To get the cluster credentials, use the following command:

# USER CREDENTIALS
az aks get-credentials -g $RESOURCE_GROUP -n $CLUSTER_NAME

# ADMIN CREDENTIALS (DON'T USE IT FOR DAILY OPERATIONS)
az aks get-credentials -g $RESOURCE_GROUP -n $CLUSTER_NAME --admin

Install kubectx to be able to swich between the different Kubernetes clusters or even between the user and admin credentials for the same cluster.

Azure Container Registry (ACR)

Azure Container Registry is a private registry service for building, storing and managing container images and related artifacts. As a best practice, for your production workloads, don’t rely on the public registries for hosting your application’s or dependencies container images. Instead, deploy your own registry over which you have full control, and you can implement governance controls.

ACR offers three tiers: Basic, Standard, and Premium. The Premium SKU offers geo-replication and availability zones support (in preview), and it is recommended for enterprise deployments.

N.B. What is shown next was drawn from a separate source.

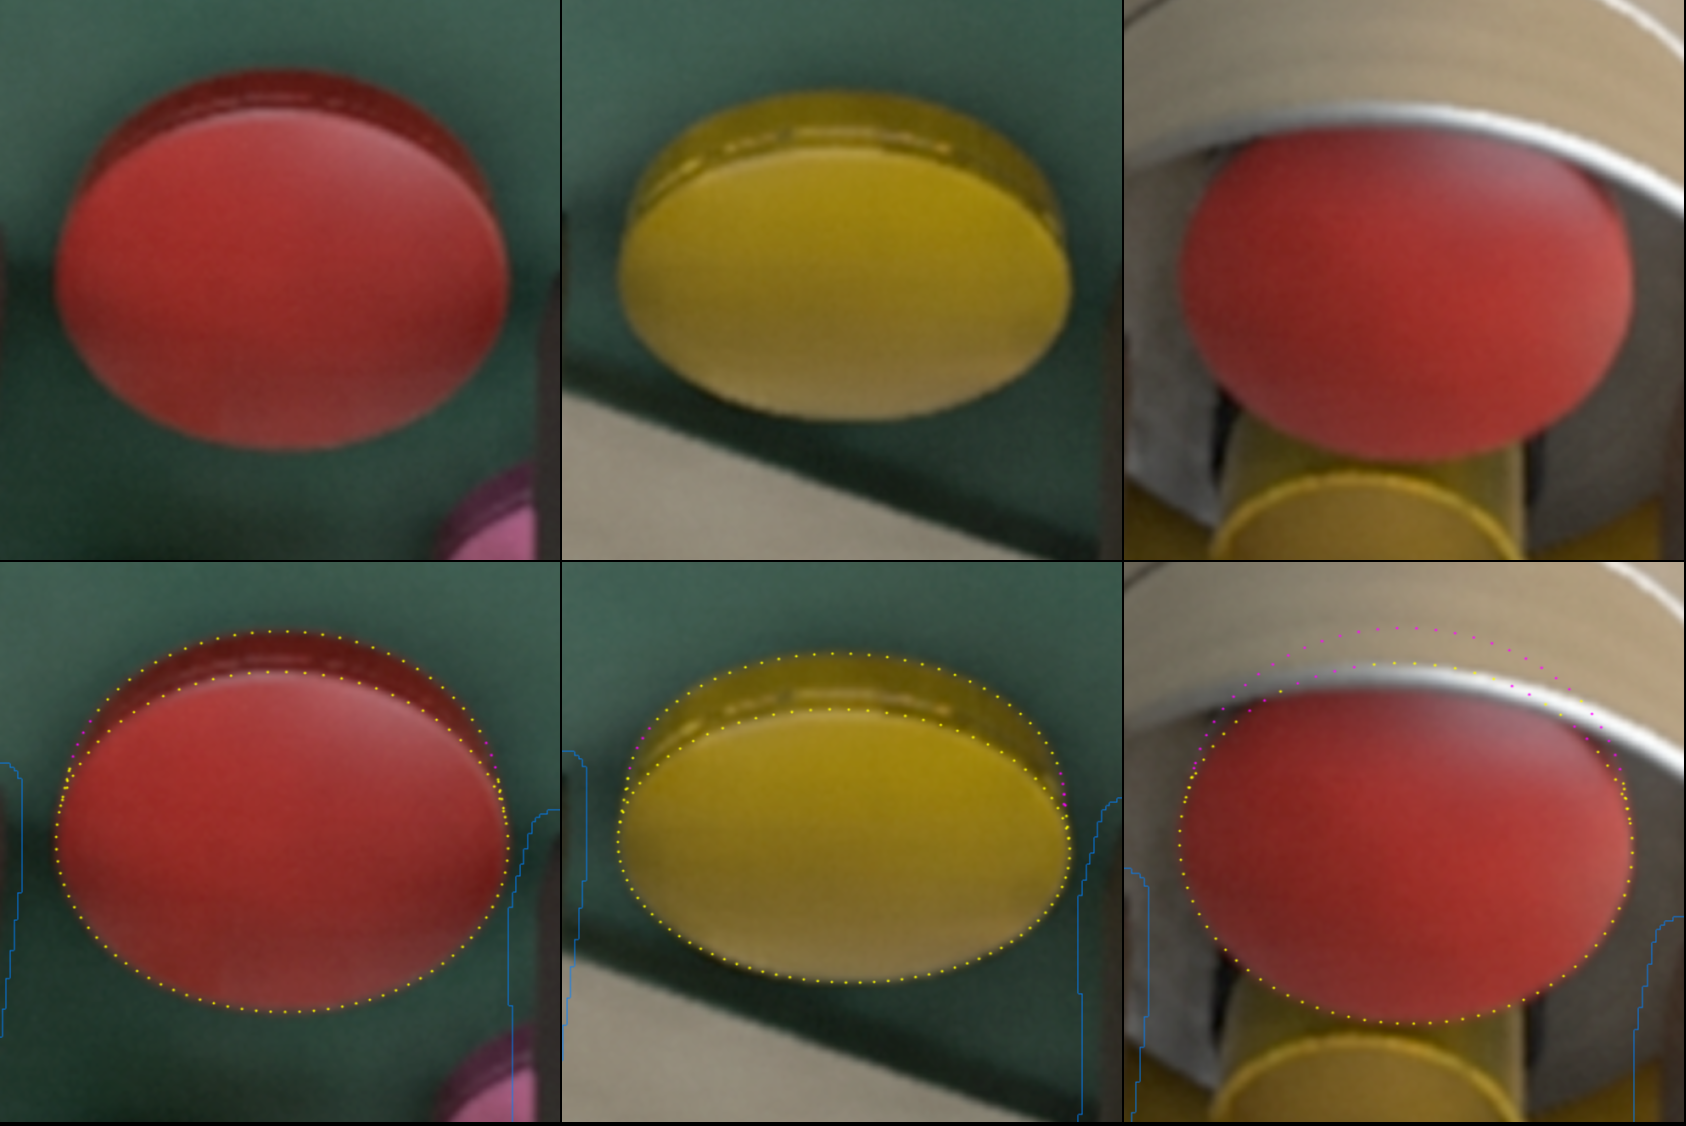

You can authenticate to the ACR using Azure AD (with user or service credentials) or with an admin user. The best practice is to disable the admin user and don’t use that in production. AKS cluster will authenticate to the ACR using its managed identity.

# CREATE THE CONTAINER REGISTRY
ACR_NAME=$(cat /dev/urandom | tr -dc 'a-zA-Z0-9' | fold -w 16 | head -n 1) # NEEDS TO BE UNIQUE
RESOURCE_GROUP_ACR=$RESOURCE_GROUP-acr

resourceGroupExists=$(az group exists --name "$RESOURCE_GROUP_ACR")
if [ "$resourceGroupExists" == "false" ]; then 
    echo "Creating resource group: "$RESOURCE_GROUP_ACR" in location: ""$LOCATION"
    az group create --name "$RESOURCE_GROUP_ACR" --location "$LOCATION"
fi

acrExists=$(az acr list -g $RESOURCE_GROUP_ACR --query "[?name=='$ACR_NAME'].name" -o tsv)
if [ "$acrExists" != "$ACR_NAME" ]; then
   ACR_ID=$(az acr create -g $RESOURCE_GROUP_ACR -n $ACR_NAME --sku Basic --admin-enabled false --location $LOCATION --query id -o tsv)
else
   ACR_ID=$(az acr list -g $RESOURCE_GROUP_ACR --query "[?name=='$ACR_NAME'].id" -o tsv ) 
fi

Next, we need to give permissions to the AKS cluster to pull images from the ACR.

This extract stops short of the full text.